Authors Weerarathna TP, Herath HMM , Liyanage G, Weerarathna MK, Senadeera V

Received 28 April 2018

Accepted for publication 21 May 2018

Published 8 August 2018 Volume 2018:11 Pages 409—415

DOI https://doi.org/10.2147/DMSO.S172485

Checked for plagiarism Yes

Review by Single anonymous peer review

Peer reviewer comments 2

Editor who approved publication: Professor Ming-Hui Zou



Thilak Priyantha Weerarathna,1 Herath Mudiyanselage Meththananda Herath,1 Gayani Liyanage,1 Miyuru Kavinda Weerarathna,2 Vidarsha Senadheera2

1Faculty of Medicine, University of Ruhuna, Matara, Sri Lanka; 2Faculty of Medicine, University of Colombo, Colombo, Sri Lanka

Introduction: Implementation of effective measures to control rising burden of cardiovascular diseases among patients with type 2 diabetes mellitus (T2DM) requires information on the adequacy of control and identification of specific groups with suboptimal control of blood glucose, lipids and blood pressure.
Methods: A cross-sectional study of patients with T2DM referred from primary care to a diabetes center was carried out to estimate the proportion of patients achieving the recommended therapeutic targets of four major modifiable cardiovascular risk factors: glycosylated hemoglobin (HbA1c <7%), low-density lipoprotein cholesterol <100 mg/dL, systolic blood pressure (SBP) <130 mmHg and diastolic blood pressure (DBP) <80 mmHg and their associations with age, gender, duration of diabetes and body mass index were studied.
Results: Mean (SD) age and the duration of the sample of 2422 (65% males) were 52 (11) and 9 (3), respectively. Percentages with optimal HbA1c, low-density lipoprotein cholesterol, SBP and DBP were 25.2%, 24.3%, 32% and 56.7%, respectively. Only 2% had achieved optimal control of all four risk factors. Significantly higher percentages of males were having optimal HbA1C, SBP and DBP, and regression analysis revealed that male gender was significantly associated with optimal control of SBP.
Conclusion: Control of cardiovascular risk diseases factors among patients with T2DM managed in the primary care settings needs further improvements in target achievement in all four modifiable risk factors.

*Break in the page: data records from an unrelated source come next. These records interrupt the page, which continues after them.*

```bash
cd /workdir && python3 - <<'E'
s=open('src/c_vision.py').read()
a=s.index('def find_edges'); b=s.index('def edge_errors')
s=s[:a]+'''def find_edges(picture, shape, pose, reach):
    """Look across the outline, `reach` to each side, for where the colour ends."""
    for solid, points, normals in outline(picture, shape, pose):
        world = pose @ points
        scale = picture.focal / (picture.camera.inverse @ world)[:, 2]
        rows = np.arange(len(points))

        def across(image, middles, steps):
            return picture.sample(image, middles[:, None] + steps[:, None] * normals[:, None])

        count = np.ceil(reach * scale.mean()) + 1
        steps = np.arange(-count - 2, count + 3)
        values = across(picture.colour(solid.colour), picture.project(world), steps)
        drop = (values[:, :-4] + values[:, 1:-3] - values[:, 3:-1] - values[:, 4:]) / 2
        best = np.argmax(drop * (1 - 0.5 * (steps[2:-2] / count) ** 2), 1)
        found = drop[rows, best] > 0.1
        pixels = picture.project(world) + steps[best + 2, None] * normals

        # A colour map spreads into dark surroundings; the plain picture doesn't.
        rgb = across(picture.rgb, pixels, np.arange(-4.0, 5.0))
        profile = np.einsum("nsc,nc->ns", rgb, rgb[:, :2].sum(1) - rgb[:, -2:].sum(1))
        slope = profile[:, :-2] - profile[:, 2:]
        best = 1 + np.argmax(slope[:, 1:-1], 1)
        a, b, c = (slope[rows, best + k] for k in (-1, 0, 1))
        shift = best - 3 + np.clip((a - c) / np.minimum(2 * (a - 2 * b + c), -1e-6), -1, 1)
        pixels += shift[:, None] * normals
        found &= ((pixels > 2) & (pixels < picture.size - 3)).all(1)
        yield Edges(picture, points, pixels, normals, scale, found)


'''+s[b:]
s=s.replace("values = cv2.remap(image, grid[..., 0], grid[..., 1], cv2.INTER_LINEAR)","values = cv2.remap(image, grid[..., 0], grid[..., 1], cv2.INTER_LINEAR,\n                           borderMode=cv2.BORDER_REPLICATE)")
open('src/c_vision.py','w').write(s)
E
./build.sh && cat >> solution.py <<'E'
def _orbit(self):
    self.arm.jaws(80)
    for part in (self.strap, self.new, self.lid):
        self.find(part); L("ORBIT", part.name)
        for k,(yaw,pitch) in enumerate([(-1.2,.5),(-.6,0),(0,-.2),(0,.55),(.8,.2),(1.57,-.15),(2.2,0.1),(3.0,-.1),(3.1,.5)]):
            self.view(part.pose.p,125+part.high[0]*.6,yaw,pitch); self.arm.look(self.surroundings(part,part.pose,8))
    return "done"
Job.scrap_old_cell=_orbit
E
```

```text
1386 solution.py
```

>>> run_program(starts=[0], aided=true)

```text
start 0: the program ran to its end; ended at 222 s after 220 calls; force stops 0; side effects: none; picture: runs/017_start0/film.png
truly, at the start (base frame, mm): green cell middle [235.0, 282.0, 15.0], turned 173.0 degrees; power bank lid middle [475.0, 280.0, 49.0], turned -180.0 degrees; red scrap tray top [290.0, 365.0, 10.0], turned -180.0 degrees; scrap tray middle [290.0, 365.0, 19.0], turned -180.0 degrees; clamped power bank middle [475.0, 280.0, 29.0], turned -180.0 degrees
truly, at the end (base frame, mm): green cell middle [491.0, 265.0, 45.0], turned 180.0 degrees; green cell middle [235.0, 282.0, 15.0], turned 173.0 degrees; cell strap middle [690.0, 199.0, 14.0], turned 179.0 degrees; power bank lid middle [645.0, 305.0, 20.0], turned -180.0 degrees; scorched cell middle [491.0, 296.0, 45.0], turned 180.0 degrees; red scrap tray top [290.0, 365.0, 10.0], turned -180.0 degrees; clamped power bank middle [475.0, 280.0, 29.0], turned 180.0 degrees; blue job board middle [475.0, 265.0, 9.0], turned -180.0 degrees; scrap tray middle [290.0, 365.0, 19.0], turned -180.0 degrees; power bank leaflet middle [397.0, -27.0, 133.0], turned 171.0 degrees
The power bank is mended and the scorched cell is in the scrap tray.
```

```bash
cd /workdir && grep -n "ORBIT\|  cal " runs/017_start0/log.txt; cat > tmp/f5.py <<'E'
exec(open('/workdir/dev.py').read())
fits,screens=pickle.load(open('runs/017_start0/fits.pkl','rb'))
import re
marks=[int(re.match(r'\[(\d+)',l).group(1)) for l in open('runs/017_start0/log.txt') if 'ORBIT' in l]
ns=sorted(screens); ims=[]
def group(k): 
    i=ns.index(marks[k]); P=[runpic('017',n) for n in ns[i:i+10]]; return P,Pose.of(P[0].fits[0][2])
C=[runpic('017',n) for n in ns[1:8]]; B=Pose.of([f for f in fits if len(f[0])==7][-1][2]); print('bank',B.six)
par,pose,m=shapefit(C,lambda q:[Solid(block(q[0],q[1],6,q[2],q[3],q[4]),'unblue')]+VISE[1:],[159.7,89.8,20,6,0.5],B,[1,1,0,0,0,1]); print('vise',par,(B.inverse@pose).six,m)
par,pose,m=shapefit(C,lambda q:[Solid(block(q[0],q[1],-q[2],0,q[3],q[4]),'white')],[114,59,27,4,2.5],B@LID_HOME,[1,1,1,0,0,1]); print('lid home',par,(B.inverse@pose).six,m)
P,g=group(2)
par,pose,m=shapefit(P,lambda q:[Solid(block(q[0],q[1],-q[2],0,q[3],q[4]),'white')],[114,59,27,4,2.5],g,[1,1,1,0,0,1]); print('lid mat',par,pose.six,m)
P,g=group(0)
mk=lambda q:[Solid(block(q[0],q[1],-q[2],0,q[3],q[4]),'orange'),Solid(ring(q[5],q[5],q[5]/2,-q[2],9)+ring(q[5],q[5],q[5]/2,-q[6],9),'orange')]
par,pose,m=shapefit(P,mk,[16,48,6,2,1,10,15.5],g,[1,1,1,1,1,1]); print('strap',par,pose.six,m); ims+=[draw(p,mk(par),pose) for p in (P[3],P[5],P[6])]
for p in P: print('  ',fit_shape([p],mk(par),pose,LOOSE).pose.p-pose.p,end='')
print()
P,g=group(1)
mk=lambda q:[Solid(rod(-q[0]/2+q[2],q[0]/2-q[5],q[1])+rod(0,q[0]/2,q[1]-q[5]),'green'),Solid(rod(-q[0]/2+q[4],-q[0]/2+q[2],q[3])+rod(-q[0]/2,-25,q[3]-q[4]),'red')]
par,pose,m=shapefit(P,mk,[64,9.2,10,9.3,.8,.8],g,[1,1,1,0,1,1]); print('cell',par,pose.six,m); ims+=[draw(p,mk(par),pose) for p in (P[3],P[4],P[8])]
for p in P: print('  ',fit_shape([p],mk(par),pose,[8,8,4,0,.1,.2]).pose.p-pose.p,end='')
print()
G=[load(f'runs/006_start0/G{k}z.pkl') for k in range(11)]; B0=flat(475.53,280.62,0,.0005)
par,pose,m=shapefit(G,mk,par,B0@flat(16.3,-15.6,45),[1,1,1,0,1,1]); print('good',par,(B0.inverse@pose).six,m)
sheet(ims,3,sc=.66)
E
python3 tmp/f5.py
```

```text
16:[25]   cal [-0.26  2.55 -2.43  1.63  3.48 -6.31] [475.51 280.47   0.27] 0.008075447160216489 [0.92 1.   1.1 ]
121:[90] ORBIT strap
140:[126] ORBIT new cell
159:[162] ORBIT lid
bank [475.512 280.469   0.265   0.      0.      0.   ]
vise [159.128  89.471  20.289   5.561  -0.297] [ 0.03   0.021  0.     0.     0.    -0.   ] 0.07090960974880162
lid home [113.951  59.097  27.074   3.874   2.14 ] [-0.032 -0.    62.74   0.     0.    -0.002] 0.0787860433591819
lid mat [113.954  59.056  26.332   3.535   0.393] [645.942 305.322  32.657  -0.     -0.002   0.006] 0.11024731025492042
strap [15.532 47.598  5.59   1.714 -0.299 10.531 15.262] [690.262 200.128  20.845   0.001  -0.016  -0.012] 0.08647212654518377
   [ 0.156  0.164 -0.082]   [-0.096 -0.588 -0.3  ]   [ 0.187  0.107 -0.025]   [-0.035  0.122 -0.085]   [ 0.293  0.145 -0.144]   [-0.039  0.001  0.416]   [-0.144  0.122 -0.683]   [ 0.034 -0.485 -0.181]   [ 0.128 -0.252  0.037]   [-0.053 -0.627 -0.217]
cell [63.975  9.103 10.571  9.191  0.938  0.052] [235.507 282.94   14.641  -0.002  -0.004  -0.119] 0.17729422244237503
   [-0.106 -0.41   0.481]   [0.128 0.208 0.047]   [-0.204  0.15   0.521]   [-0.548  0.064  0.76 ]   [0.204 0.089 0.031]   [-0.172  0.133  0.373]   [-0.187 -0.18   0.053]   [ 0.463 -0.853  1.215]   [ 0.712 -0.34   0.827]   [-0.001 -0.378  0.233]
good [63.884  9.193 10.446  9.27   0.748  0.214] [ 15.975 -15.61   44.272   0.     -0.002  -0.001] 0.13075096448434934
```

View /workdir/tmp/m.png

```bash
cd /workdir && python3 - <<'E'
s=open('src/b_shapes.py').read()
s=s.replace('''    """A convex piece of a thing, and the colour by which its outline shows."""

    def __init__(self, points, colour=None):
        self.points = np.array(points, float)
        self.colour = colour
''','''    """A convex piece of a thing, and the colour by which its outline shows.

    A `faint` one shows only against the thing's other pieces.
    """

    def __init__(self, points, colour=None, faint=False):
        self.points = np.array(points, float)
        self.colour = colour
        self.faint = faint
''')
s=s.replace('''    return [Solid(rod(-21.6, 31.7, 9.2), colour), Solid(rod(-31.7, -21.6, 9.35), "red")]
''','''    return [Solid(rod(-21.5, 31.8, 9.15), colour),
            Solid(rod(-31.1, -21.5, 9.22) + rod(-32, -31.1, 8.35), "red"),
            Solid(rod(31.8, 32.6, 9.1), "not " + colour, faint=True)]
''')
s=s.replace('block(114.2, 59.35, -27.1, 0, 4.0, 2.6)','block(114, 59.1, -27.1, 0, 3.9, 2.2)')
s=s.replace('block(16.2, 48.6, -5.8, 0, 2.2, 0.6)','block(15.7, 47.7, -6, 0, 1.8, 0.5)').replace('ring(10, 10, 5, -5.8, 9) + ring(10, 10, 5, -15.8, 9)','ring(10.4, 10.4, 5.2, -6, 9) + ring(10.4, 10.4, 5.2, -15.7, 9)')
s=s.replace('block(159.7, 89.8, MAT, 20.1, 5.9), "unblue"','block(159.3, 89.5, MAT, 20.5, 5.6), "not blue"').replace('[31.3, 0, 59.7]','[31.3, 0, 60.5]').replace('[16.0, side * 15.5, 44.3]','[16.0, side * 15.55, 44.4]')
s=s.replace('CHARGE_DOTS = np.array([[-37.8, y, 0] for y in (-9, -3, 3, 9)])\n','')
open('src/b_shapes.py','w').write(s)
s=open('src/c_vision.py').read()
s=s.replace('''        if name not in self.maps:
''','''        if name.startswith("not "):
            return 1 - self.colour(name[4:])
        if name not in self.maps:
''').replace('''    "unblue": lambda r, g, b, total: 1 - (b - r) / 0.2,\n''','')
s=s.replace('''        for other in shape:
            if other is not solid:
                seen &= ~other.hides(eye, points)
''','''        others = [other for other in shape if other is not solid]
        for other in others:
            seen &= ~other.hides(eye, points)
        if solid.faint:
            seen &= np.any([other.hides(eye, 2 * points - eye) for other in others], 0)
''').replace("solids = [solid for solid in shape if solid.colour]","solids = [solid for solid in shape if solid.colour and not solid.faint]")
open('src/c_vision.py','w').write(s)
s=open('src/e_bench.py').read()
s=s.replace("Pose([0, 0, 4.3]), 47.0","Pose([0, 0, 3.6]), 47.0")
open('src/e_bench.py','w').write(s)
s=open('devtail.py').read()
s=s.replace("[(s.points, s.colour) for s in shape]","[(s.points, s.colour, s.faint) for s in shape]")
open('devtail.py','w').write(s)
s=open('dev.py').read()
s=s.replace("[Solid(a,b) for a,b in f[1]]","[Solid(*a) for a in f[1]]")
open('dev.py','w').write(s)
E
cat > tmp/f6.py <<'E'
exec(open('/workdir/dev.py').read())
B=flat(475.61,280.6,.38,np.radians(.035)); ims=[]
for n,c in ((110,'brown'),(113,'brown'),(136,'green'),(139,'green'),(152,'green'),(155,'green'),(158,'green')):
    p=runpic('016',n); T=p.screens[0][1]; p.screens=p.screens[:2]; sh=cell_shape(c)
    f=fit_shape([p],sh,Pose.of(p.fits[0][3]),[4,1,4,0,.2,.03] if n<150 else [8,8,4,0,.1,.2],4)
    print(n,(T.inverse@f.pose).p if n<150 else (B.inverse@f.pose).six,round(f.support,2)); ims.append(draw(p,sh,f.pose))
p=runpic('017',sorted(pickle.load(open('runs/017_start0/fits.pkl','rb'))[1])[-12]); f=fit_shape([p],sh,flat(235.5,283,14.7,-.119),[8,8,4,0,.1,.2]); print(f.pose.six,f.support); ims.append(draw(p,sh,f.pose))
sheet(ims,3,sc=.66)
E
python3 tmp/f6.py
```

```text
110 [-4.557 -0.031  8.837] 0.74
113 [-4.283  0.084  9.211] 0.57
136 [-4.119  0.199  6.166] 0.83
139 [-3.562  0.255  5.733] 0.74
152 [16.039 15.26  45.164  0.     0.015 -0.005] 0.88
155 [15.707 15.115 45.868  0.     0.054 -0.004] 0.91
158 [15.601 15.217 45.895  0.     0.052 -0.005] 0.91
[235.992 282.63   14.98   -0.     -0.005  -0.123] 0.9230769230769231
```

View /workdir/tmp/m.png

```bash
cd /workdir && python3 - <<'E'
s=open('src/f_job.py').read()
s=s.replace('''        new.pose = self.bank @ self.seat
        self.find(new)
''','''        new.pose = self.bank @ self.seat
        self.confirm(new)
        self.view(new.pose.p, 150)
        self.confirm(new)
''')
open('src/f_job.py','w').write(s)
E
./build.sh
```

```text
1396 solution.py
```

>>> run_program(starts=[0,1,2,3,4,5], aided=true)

Keywords: suboptimal control, therapeutic targets, type 2 diabetes mellitus, Sri Lanka

Plain language summary

What is known about this subject

Attainment of optimal levels of blood glucose, low-density lipoprotein and blood pressure is associated with significant reductions in morbidity and mortality among individuals with type 2 diabetes mellitus.

What this paper reveals

  • Optimal blood glucose and low-density lipoprotein levels were attained by one in four patients and optimal blood pressure levels were attained by one in three patients and control of all four risk factors were seen only in two out of 100 patients with diabetes at primary care setting in Sri Lanka.
  • Compared to males, significantly higher percentage of female patients with diabetes had suboptimal control of glucose, systolic and diastolic blood pressures.
  • With increasing age, patients with diabetes have better control of glucose and low-density lipoprotein levels.

Introduction

Rising incidence of type 2 diabetes mellitus (T2DM) is associated with a substantial increase in the burden of cardiovascular diseases (CVD) among individuals in South Asian countries.1 Interventional studies have revealed that morbidity and mortality from CVD among individuals with and without diabetes could be significantly reduced by the interventions aimed at controlling modifiable risk factors for CVD such as elevated blood glucose, low-density lipoproteins (LDLs), systolic blood pressure (SBP) and diastolic blood pressure (DBP).2,3 Based on the findings of these studies, professional organizations such as the American Diabetes Association (ADA) recommend control of four major modifiable CVD risk factors below an optimal level for both primary and secondary prevention of CVD in patients with diabetes.4

There is a rising incidence of T2DM among both rural and urban populations in Sri Lanka.5,6 Hospital admissions caused by CVD including coronary artery disease (CAD) and cerebrovascular diseases have also shown a marked increase in Sri Lanka.7 Although there is evidence of increasing incidence of T2DM and its heavy burden on the health care system, research focused on the adequacy of control of modifiable CVD risk factors and the proportion of patients with T2DM achieving recommended therapeutic goals of major CVD risk factors in Sri Lanka are limited. Effective implementation of population-based measures to control CVD in patients with T2DM requires not only the knowledge on the proportions of patients with suboptimal CVD risk factor control but also the recognition of special groups of patients with T2DM with suboptimal control of these risk factors. These data can help authorities to plan more focused and effective measures to reduce the rising burden of CVD in this community.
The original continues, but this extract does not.